The DriftLess⁺ technology is an improved version of the initial DriftLess technology invented & patented by TNO. This technology estimates and subsequent compensates for the offsets (biases) of any type of sensor that measures a vector quantity.
Examples of such sensors are: accelerometers, gyroscopes, magnetometers, gravimeters etc.
In many cases, the offsets on the output of these sensors pose a serious problem. Especially when the outputs of the sensors are numerically integrated, unknown offsets may be disastrous.
A patent application for this new DriftLess⁺ technology is being prepared.

The basic operation of the technology is depicted in the figure on the right. Two sensor units are used. Each sensor unit consists of one or more sensing axis. In general, each sensor unit has three sensing axes (x, y and z).
Both sensor units are rotated by some rotation mechanism, controlled by a processing unit. Both sensor units measure the same input quantity x̅ (the line above the x denoting its a vector quantity).
The sensor output signals s̅₁ and s̅₂ are processed by the processing unit. This processing unit estimates the offsets and compensates for it, resulting in the corrected sensor output y̅.
More detailed information about the basic operation of the DriftLess technology can be found in a paper. Another paper describes the benefits of this technology in an INS/GPS integrated navigation system.

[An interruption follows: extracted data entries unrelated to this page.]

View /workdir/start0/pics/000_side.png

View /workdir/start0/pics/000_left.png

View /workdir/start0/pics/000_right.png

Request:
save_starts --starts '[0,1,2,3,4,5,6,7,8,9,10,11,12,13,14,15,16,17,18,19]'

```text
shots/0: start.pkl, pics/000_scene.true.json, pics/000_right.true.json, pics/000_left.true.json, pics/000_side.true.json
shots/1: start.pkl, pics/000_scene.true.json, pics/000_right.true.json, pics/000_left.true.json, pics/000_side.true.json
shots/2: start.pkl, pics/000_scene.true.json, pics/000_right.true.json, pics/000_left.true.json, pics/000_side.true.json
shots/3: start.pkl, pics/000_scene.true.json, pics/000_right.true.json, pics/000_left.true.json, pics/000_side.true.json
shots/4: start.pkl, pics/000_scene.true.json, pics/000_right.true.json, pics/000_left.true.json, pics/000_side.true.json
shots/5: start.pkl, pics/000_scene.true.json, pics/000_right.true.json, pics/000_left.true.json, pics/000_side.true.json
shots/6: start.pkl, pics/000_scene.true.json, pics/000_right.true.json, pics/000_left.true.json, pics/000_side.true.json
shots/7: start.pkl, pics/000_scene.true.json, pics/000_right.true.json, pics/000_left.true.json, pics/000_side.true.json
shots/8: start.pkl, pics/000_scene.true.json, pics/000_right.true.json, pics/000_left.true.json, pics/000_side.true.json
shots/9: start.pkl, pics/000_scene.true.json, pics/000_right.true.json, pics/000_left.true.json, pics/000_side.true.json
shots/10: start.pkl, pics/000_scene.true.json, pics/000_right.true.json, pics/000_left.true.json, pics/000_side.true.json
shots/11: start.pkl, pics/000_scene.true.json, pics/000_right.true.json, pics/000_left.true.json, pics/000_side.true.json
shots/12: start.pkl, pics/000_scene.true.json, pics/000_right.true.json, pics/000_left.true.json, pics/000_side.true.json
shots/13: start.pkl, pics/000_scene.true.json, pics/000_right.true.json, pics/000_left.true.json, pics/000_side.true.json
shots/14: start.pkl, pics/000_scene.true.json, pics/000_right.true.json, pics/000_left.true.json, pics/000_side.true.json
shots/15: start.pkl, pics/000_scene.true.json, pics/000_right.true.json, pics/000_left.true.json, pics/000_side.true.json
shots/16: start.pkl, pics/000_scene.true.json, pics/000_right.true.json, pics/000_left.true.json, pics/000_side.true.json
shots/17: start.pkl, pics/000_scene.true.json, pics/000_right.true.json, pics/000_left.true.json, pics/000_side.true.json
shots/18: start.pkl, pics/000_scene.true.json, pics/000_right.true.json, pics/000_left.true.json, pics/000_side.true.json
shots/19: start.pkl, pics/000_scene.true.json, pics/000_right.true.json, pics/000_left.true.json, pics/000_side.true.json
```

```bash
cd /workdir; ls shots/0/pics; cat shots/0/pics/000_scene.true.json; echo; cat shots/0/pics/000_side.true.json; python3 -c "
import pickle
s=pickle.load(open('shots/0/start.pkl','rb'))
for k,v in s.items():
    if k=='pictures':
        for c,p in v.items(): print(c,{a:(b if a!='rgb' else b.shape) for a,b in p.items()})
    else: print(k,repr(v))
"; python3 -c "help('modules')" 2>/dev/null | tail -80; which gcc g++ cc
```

Using this technology, the offsets of the sensors are estimated. This is done continuously during operational use. If the offsets change, for instance caused by sensor temperature changes, the changing offset is immediately estimated and compensated for. The results is that the offsets are virtually completely eliminated, leaving only a small remainder.

Images on the left: prototype of a DriftLess⁺ corrected sensor system. The unit outputs acceleration and rotation rate in 3 axes (x,y &z). In this specific version of the prototype, only the biases of the x & y axes are corrected. So, this version of the DriftLess⁺ system is a 2D-version, which is particularly usefull in near 2D-navigation systems found in most AGV's. The technology itself obviously allows the estimation of the biases of all three axes.
This prototype is based on very low-budget sensor chips (MPU6000), but the resulting unit acts as an IMU with very low residual bias (gyro's less then 10 deg/hr and accelerometers less then 1 mg). Dimensions of the unit are approximately 7x5x4 cm.
The technology clearly shows how a high performance IMU can be build, based on low-performance (and low-budget) sensor chips.

Images below: Allan Variance (AV) of the uncorrected and bias corrected gyroscopes. The Allan Variance is a measure of the stability of the biases. Initially, the method was developed to characterise the stability of crystal oscillators, but nowadays it is also widely adopted to characterise the stability of inertial sensor biases. As can been seen, the uncorrected gyros have have increasing bias variations at long averaging times. After compensation, the slow/long term bias variations including static bias is eliminated.


The DriftLess⁺ technology has been tested in an AGV-application. A small demonstrator-AGV has been made with a navigation system that only used odometry (wheel sensors). As expected, the navigation solution rapidly drifted away, in the order of 10 cm/m, or 10% Distance Travelled (DT). Using DriftLess⁺ corrected gyros, the navigation solution drasticly improved to an order of 0.2% DT. Results of the demonstration can be found in a white paper.